Caribbean wrote:The purpose of the T31e project is to build 5 ships within that framework and for a fixed budget of £1.5b. If that proves impossible (with good reason - "not enough profit" may not be high on that list, but it will probably factor in), then more money MAY be available (one increment of £250m has been allowed so far and the position seems to have changed on the cost of equipment cross-decking being inside of the £1.5b budget).
The purpose of National Ship-building Strategy (NSbS) is to improve the competitiveness of British shipbuilders, and T31e is defined as the tool to establish it. T26 sells has shown BAES ship design and promotion team is competitive, but none of the exported hulls are built in UK, and therefore T26 has
little to do with NSbS.
If you really want to export T31e, you need to spend significant money on
- building up an efficient infrastructure,
- designing and testing an innovative and competitive design,
- in order to make the
unit cost as cheap as possible
T31e program totally lack the first two expensive part.

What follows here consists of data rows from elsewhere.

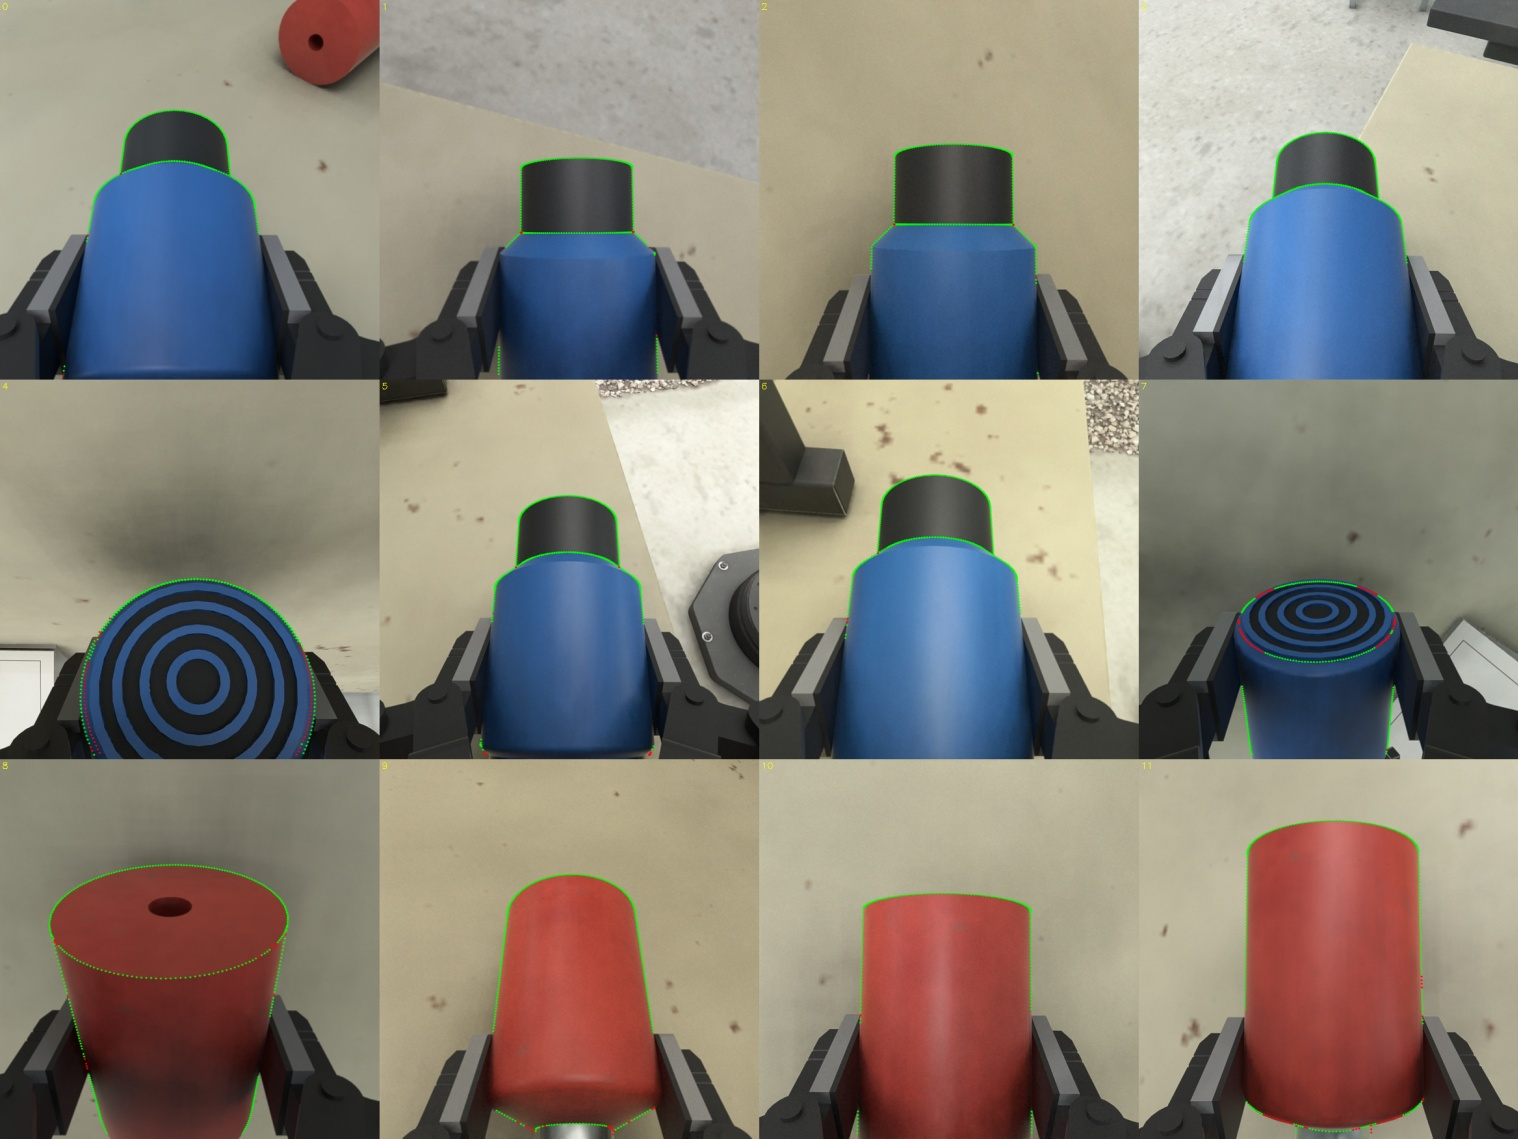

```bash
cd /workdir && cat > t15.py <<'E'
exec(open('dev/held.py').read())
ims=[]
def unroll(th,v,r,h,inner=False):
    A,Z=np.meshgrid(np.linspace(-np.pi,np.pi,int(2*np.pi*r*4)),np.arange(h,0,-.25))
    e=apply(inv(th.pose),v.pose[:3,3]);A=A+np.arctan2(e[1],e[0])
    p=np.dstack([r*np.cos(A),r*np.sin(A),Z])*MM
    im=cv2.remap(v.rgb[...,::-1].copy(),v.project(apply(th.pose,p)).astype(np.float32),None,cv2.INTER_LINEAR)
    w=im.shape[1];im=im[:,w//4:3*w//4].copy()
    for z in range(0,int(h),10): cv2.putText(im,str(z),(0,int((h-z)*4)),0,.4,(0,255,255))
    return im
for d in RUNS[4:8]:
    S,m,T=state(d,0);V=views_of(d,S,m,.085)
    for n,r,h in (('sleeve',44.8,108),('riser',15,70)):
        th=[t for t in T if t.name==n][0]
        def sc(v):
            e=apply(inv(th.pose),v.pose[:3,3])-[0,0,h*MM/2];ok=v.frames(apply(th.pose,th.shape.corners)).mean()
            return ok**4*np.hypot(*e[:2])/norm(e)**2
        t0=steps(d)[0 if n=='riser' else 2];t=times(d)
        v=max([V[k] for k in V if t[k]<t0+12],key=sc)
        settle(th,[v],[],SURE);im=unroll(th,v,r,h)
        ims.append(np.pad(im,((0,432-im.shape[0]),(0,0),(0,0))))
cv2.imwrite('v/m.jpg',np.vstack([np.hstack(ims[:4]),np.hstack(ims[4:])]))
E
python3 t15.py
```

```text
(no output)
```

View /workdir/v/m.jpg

As a natural result, T31e program is now importing foreign design (Atlas and Babcock), or BAES itself bidding, "using" Camell Laird facility to build. The ship builder partnered with Atlas may be able to
learn how Germans build the 2nd-tier frigates. Babcock may be able to
learn and steal the technology from Danish OMT. I am not kidding here. In NSbS point of view, this is "must". If it is BAES, they need to establish the way to build 2nd-tier escort cheaply in "other" shipyards, and Camell Laird must learn from BAES.
Even though they built S.D. Attemborough, Camell Laird is NOT YET competitive enough as NSnS requires. They are currently cutting their labor force even though big RFA and T45 refit bids were won. At least, CL themselves do not see good chance to get export bids. To be more competitive, they need to improve more.
From these assessments, I can say, I do not believe what NSbS says.
... What is more important than the initial role specification is what the design is capable of being. The more that goes into the hull rather than what you bolt onto the hull, the better, the larger, the better, the more flexible, the better. This is a design that should provide the second tier for the RN (and hopefully the top tier for a number of smaller navies that are looking to improve their current fleets) for many years to come.
What is important is how the design is "exportable built in UK". Other than BAE Leander, they are not of UK design. So forget about "design export". (T26 and Tides are already successful there
)
As already presented elsewhere, if the ship is too capable, the nations wanting them will be "large/medium", and they will try to built it in their own ship builders, not in UK. Exceptions are Saudi-Arabia (FTI or FREMM may get it), New Zealand (the only chance?), and .... I have no other candidates. But, even if UK wins RNZN order, it cannot support UK shipbuilders for decades.
On the other hand, if the ship is too "corvette" like, there are already big competitors: Gowind-2500 and Damen 10514. Italian corvette is also competitive. Of course, there are Chinese, Korean, and Indian ones.
I think the good way to go is to make it "cheap" but "long leg". As armed as Gowind-2500 and Damen 10514, a bit larger to have a good range/endurance. (just repeating the T31e RFI).
The design shall be capable of adopting many options, but it does not need to take all the options on. A or B, NOT A and B. For example, UK T31e will NOT be significantly improved. There are many "holes" in UK military, and up-arming T31e will be not in high priority. (more P-8A, more F35B, T26 land attack missile, T45 CAMM and 5in gun...). A big hollow ship is also not competitive in export.
Not so long ago, there were plenty of voices on here expressing the view that we would never sell the T26 design, because it was too big, too RN-specific, too expensive, too whatever. Look at it now.
As I said, this is ship designing and promotion, not building. And, it is BAE, not Babcock nor Atlas.
If the first five T31 are implemented as "patrol" frigates, then I don't see it as a problem, as long as the hull is capable of being other things.
I see very little chance to see "the 2nd batch" of T31e, and even so, I am not sure it is better than adding a few more T26, British owned, British origin design, successful in export. RAN and RCS decision has changed the atmosphere here. More T26 than more T31, I guess?